Accident Database

Report ID# 3819

  • Flush Drowning
  • Does not Apply
  • Cold Water

Accident Description

Erhard Fenzel, 73, who appears to have been a very experienced outdoorsman, drowned after capsizing his canoe in Lake Superior at the mouth of the White River. Editor's Notes: Although the accounts on the My Canadian Canoe Routes website do not mention Mr. Fenzel's paddling experience, his extensive experience teaching camping and orienteering leads me to assumee that he was above average in his knowledge about caneoing. The excelent posts on the myccr website, although not first-hand witness reports, give a first hand view of what the paddling conditions could have been like that day. The shore of Lake Superior in this region runs NNW-SSE, and the White River is running due south, almost parallel to the shoreline, where it empties into the lake. Weather Station History for the area, indicates that the wind had been from the west to south-west and under 10 mph for the preceding two days with a fetch of 100-200 miles, so, barring local thunderstorms, the lake sould have been fairly calm, with 1.5' wave heights. Water temp was between 59* and 64*. Note that none of the weather data I found for the area indicated anything other than calm, mild conditions. However, one of the comments below indicate that there were some very windy conditions prevelant in the region. One possibility for the descrepancy is the weather stations are on land, and there is a distinct possibilty that an onshore wind developed due to the land heating during the day time, causing locally strong winds in the shore region, and corresponding increases in wave height. However, the White River was very high.

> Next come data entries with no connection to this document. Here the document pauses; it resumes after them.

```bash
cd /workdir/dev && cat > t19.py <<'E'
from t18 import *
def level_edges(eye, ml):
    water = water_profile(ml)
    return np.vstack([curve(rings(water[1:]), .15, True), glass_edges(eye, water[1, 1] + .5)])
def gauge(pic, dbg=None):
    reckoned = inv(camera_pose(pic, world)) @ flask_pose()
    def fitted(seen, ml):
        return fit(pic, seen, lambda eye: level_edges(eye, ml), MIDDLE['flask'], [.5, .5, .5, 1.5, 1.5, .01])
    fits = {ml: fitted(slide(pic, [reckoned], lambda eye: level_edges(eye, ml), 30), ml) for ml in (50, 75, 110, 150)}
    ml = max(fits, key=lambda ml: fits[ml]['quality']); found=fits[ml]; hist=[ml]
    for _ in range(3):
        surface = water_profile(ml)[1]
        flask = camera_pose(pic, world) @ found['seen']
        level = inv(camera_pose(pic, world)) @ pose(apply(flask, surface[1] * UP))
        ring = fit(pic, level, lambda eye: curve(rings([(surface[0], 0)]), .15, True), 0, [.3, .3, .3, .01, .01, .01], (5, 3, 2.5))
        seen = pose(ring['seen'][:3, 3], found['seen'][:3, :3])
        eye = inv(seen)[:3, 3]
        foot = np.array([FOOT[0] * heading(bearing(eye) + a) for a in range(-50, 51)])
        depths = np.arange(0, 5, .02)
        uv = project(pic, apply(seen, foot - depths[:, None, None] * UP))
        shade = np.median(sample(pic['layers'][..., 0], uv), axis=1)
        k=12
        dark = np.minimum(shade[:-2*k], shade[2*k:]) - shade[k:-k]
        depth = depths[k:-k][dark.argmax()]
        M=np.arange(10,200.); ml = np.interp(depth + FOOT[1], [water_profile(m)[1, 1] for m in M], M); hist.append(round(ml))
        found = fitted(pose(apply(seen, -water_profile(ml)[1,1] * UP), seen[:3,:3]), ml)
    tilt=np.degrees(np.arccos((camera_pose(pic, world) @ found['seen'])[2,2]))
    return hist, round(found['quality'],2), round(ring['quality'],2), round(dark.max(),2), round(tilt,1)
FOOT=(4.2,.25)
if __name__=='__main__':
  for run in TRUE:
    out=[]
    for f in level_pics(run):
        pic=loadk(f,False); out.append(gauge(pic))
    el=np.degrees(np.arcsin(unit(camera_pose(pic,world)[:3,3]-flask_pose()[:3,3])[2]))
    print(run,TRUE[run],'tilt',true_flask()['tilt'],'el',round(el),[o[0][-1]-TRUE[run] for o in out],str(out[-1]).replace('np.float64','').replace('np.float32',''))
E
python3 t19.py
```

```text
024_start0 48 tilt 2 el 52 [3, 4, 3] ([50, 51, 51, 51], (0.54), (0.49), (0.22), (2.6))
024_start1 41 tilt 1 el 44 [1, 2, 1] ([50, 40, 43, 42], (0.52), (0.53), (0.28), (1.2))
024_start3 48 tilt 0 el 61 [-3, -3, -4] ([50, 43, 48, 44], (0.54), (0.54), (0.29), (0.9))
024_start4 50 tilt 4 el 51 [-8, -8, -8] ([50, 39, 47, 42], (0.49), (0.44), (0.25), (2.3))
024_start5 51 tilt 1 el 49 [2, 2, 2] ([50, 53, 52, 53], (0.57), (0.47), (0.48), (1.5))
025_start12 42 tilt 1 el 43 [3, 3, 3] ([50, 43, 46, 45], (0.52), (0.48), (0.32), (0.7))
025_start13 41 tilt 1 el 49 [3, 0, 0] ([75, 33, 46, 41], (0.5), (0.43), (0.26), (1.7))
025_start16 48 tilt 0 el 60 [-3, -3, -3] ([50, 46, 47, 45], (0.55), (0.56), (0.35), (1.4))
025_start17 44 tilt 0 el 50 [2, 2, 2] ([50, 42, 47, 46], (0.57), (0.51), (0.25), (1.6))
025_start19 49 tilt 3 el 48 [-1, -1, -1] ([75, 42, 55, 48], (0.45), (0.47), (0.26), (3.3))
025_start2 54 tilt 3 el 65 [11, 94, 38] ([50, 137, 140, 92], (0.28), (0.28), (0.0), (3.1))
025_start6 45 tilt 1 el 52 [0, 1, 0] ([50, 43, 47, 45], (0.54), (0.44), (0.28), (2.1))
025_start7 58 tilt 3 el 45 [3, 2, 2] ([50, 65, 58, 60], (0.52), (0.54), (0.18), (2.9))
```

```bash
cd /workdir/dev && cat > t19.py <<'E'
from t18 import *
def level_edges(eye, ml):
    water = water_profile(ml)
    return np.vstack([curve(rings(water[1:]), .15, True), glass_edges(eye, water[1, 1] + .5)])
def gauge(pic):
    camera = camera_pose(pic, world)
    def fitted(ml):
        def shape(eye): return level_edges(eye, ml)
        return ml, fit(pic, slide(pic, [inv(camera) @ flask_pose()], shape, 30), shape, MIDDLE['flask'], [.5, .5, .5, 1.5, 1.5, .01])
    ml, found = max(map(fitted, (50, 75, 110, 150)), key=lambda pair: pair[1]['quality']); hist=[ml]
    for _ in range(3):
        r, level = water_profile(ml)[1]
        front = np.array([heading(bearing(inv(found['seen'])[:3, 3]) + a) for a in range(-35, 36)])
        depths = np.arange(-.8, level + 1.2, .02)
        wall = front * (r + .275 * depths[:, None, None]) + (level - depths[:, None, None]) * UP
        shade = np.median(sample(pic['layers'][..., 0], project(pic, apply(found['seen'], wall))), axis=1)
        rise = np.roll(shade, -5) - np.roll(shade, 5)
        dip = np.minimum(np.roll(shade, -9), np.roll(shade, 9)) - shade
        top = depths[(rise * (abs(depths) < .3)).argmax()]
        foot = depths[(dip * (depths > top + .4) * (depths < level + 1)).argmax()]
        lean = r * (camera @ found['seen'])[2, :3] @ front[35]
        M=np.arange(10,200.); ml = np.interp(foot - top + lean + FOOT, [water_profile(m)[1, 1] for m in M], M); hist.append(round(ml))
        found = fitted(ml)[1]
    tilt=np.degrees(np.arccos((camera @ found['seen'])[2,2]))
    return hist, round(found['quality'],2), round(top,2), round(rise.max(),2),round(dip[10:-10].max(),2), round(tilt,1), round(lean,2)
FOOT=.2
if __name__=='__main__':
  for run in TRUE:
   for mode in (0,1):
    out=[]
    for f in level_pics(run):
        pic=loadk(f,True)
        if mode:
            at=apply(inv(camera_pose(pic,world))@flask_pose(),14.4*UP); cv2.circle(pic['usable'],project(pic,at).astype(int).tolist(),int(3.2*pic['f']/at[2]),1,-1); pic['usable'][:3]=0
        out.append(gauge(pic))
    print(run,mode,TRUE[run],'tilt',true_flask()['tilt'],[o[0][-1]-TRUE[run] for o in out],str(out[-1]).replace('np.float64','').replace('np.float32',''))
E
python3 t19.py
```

The closest gauge is Water Services Canada gauge number 02BC004, For comparison, river flow in a drought year is 300 cfs; typical August flows range from 700-2100 cfs depending on rainfall. During floods, it peaks around 7000 cfs. On the day of the accident, it was about 3750 cfs.

CBC News

Police have identified the man who drowned on Saturday afternoon in Pukaskwa National Park in northwestern Ontario. In a news release issued Sunday, Ontario Provincial Police in Marathon said 73-year-old Erhard Frenzl from Kingston, Ont. died after his canoe capsized. They said two men were paddling along the shore of Lake Superior and were entering the mouth of the White River at about 1 p.m. on Saturday when the canoe capsized. The other man, who has not been named, made it to shore, but Frenzl was swept away by the current. Police said the survivor activated an emergency signal from a GPS-based personal tracking device to call for help. A search and rescue aircraft found Frenzl about 500 metres offshore and a boat from the park picked him up. Both the boat crew and police tried to resuscitate him until an ambulance arrived, but he was pronounced dead at the scene. Police do not suspect any foul play in this incident. ---

following are comments from the website My Canadian Canoe Routes and give some excellent insight into the conditions at the time of the accident.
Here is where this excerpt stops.